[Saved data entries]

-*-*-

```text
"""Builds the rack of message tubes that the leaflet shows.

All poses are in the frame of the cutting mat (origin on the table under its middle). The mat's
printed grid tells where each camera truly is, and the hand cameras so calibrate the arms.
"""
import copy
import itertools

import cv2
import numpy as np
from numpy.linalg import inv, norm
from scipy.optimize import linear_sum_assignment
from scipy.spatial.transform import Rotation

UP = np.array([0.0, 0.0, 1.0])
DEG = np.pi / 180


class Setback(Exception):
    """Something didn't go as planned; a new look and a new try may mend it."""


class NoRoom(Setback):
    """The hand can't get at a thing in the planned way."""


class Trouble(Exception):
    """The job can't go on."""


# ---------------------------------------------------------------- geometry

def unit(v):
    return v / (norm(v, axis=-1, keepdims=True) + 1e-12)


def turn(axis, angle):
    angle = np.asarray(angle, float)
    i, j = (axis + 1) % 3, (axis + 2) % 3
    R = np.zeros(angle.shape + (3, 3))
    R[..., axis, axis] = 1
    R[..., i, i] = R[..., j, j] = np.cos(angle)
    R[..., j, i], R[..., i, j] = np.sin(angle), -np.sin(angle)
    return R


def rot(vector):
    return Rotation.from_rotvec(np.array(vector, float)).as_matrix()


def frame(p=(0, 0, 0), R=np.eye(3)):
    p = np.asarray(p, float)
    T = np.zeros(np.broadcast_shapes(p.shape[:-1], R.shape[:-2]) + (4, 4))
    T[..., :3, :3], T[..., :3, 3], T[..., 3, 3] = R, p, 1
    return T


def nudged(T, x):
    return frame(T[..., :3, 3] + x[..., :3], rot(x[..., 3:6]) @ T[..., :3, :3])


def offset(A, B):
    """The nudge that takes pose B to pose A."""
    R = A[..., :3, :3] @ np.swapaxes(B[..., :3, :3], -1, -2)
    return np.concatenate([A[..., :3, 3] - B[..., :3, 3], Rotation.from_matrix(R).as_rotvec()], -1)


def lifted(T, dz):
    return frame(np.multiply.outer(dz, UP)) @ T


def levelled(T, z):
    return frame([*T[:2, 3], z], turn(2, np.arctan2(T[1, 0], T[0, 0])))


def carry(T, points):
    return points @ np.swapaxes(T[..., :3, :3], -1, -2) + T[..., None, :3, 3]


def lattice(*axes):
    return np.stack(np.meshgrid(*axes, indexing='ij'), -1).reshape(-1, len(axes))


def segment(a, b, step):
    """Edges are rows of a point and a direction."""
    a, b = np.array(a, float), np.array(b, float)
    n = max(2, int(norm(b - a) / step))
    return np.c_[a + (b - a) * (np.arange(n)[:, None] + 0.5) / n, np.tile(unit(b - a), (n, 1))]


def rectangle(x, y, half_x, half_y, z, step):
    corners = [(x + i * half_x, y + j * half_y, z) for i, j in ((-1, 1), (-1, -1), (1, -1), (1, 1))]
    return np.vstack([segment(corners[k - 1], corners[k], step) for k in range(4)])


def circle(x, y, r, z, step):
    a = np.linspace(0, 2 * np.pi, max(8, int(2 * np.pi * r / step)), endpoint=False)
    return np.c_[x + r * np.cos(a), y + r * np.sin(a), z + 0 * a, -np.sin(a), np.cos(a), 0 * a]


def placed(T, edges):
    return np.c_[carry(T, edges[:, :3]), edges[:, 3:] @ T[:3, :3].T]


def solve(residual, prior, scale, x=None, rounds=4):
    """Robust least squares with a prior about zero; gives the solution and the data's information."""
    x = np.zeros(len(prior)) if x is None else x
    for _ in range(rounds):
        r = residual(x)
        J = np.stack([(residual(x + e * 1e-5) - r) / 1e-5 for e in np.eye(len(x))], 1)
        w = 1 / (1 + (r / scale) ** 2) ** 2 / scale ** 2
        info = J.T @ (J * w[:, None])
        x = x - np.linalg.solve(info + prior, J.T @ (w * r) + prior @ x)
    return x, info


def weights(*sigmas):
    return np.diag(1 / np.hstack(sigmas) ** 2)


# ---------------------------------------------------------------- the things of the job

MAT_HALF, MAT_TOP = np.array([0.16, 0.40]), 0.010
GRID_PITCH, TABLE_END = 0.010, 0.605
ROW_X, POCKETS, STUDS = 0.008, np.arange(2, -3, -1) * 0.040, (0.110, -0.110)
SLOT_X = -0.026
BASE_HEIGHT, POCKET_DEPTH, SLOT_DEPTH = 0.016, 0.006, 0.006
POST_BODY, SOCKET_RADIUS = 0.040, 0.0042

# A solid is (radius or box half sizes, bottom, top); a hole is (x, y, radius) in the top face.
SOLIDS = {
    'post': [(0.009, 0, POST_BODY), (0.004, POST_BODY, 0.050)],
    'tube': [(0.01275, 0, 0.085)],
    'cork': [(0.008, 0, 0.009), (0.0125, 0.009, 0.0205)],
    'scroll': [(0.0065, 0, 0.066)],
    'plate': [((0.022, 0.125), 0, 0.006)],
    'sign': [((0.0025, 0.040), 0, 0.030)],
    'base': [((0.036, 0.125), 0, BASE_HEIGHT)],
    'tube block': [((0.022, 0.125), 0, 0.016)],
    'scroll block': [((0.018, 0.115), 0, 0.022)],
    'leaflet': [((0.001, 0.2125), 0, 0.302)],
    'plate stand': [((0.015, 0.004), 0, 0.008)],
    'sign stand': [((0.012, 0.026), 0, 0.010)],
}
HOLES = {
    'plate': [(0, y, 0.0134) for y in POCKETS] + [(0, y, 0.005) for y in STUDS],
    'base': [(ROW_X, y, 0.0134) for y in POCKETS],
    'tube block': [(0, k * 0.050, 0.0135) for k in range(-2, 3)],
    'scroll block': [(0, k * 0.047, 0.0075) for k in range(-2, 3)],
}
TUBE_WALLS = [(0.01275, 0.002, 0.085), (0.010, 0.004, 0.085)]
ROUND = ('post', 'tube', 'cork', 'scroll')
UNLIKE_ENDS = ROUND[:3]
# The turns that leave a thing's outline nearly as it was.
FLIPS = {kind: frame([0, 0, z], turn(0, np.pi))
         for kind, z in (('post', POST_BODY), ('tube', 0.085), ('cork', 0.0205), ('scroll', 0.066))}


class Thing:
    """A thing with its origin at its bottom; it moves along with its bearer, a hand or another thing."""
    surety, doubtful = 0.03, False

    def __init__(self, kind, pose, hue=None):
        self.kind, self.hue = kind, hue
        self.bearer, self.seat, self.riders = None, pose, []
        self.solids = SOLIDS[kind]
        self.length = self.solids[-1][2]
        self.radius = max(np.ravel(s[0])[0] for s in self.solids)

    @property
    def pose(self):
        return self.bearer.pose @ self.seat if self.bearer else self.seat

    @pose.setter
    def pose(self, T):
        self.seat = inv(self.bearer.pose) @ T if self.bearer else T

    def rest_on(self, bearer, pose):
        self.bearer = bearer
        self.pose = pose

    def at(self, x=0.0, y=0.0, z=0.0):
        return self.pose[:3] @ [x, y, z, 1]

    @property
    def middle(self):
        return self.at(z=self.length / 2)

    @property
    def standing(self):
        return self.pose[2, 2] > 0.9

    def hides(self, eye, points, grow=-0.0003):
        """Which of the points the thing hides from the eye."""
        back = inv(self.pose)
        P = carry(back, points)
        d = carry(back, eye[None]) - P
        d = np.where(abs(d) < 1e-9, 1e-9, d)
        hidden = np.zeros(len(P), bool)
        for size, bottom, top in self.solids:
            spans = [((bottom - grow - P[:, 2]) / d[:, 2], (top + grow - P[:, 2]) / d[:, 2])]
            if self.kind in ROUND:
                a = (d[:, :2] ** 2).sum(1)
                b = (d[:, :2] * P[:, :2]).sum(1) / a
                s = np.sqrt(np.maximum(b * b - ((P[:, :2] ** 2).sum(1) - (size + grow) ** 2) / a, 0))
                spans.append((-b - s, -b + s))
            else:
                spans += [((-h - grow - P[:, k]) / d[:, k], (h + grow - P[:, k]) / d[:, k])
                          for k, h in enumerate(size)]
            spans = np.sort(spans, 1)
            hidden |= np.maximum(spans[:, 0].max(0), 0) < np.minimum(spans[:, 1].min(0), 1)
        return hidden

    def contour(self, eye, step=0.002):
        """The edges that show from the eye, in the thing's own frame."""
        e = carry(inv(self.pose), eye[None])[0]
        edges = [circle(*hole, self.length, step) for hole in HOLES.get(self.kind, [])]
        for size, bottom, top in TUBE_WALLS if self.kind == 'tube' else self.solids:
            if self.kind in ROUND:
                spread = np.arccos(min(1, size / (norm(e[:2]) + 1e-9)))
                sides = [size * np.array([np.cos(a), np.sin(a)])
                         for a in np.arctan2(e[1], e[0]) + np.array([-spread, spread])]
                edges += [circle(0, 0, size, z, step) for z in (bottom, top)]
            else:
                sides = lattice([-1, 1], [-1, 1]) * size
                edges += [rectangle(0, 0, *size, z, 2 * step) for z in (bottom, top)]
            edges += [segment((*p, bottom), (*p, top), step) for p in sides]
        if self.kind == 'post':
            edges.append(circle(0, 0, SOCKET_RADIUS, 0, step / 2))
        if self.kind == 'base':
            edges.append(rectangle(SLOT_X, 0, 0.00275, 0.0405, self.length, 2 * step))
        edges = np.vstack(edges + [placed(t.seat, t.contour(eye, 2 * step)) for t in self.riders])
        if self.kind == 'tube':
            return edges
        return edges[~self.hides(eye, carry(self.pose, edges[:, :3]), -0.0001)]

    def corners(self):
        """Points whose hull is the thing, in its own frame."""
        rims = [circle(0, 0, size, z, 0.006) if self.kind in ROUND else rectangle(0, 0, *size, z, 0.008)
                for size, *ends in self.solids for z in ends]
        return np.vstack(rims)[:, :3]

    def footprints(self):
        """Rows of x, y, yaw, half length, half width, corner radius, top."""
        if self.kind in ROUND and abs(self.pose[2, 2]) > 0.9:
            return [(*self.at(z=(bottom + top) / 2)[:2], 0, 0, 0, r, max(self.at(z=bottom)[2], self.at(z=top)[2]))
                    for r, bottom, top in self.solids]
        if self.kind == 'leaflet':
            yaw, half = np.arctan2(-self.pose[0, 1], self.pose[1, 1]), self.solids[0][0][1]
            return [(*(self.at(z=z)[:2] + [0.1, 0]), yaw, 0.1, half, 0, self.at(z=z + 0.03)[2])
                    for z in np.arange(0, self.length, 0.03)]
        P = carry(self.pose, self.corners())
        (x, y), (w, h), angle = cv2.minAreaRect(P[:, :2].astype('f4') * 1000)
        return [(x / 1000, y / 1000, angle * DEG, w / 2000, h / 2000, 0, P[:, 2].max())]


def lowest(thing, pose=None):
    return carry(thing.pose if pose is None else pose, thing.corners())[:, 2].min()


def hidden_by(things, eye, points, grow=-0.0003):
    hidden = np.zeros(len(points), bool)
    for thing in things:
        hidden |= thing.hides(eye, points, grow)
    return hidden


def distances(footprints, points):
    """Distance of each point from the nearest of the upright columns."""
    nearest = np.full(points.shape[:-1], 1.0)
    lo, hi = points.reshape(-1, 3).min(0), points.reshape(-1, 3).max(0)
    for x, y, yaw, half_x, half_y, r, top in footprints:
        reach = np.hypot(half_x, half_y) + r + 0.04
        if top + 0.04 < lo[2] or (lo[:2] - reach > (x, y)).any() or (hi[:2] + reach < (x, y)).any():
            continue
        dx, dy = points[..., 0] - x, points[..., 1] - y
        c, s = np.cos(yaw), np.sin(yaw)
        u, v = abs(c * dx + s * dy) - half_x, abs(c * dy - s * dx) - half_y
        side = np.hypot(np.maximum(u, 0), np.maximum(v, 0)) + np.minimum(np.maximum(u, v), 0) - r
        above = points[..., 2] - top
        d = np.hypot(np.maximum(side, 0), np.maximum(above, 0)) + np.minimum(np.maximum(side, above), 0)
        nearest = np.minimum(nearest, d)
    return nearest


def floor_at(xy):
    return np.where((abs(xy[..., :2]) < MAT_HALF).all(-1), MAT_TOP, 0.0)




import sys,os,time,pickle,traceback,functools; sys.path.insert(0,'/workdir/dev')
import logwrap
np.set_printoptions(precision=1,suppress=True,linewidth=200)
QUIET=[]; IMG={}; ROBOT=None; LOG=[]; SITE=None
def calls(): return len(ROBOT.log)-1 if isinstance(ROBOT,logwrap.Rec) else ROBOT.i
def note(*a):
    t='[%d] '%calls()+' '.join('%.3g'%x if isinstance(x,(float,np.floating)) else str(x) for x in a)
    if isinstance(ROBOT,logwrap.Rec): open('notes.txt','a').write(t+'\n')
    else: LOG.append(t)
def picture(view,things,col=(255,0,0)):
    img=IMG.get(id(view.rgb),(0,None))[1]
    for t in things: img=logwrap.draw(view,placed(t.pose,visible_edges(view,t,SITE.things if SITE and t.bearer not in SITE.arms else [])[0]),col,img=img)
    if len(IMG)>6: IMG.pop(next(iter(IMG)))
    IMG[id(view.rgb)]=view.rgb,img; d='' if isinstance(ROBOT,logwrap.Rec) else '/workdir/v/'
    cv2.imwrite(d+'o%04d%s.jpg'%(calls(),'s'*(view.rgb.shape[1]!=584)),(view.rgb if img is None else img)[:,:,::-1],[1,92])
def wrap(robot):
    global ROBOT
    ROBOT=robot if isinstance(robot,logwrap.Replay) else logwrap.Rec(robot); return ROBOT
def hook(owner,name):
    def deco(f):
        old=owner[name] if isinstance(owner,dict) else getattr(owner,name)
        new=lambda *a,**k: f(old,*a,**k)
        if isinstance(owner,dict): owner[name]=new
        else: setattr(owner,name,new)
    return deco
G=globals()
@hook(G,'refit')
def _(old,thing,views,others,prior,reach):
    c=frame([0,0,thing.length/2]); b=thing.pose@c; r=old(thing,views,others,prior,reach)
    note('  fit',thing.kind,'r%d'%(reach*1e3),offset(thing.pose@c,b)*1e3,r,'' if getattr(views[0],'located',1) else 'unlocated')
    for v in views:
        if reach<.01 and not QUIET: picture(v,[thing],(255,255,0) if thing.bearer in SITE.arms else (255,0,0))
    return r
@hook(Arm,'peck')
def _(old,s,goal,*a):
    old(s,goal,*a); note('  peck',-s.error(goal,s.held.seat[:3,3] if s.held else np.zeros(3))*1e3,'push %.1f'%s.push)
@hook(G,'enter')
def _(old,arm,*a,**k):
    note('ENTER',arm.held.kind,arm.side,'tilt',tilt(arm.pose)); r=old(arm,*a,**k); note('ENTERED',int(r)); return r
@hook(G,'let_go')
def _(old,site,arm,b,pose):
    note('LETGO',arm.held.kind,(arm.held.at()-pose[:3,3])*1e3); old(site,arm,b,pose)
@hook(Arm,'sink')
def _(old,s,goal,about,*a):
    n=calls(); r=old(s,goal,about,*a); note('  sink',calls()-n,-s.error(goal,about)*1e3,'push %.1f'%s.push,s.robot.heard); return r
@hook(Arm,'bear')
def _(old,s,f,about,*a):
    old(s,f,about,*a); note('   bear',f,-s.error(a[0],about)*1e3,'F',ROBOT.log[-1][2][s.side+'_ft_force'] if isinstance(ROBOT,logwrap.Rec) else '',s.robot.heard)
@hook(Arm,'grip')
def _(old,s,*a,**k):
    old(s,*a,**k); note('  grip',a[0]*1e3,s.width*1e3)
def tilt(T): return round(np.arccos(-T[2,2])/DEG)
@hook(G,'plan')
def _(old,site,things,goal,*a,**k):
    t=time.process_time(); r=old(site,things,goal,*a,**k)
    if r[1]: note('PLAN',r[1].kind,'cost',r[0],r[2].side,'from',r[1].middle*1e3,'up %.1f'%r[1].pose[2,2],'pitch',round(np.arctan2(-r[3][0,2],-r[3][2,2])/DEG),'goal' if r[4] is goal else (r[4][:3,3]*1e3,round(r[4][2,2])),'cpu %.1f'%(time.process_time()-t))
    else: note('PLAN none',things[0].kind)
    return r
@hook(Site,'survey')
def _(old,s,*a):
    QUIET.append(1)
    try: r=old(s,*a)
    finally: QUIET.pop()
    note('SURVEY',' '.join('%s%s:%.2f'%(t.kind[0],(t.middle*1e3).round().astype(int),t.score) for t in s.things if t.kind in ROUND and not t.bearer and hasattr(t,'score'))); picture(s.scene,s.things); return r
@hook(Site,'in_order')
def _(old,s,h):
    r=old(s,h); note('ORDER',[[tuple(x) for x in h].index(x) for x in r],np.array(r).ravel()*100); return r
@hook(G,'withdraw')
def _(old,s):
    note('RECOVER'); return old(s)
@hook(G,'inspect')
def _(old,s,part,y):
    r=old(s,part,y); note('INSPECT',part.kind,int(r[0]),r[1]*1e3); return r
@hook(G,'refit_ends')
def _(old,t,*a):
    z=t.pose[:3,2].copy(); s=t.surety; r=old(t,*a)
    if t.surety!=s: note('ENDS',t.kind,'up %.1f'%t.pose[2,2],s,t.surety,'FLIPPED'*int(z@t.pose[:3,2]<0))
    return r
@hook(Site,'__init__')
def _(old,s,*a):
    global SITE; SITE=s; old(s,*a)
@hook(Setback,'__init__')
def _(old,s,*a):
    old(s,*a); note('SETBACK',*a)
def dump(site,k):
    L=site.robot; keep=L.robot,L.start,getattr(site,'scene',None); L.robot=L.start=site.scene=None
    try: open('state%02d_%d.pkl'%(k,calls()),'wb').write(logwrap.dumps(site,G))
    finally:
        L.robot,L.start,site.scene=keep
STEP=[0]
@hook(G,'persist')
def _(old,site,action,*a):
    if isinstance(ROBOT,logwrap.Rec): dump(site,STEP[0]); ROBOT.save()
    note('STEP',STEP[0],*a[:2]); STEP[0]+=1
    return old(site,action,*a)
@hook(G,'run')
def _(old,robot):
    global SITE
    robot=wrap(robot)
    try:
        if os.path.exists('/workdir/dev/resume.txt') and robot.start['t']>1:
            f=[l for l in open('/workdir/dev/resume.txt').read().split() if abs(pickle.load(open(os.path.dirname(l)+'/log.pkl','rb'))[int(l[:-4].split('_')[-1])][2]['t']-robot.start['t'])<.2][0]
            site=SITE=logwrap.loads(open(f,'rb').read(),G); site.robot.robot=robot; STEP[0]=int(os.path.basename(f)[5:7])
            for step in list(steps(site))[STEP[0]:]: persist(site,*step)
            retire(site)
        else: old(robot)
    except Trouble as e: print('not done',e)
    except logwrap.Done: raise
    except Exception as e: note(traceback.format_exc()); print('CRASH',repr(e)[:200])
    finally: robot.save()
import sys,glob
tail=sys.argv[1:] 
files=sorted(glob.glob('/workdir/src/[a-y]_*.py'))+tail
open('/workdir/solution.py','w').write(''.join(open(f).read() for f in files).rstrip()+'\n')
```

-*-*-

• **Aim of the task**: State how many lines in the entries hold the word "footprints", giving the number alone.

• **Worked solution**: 3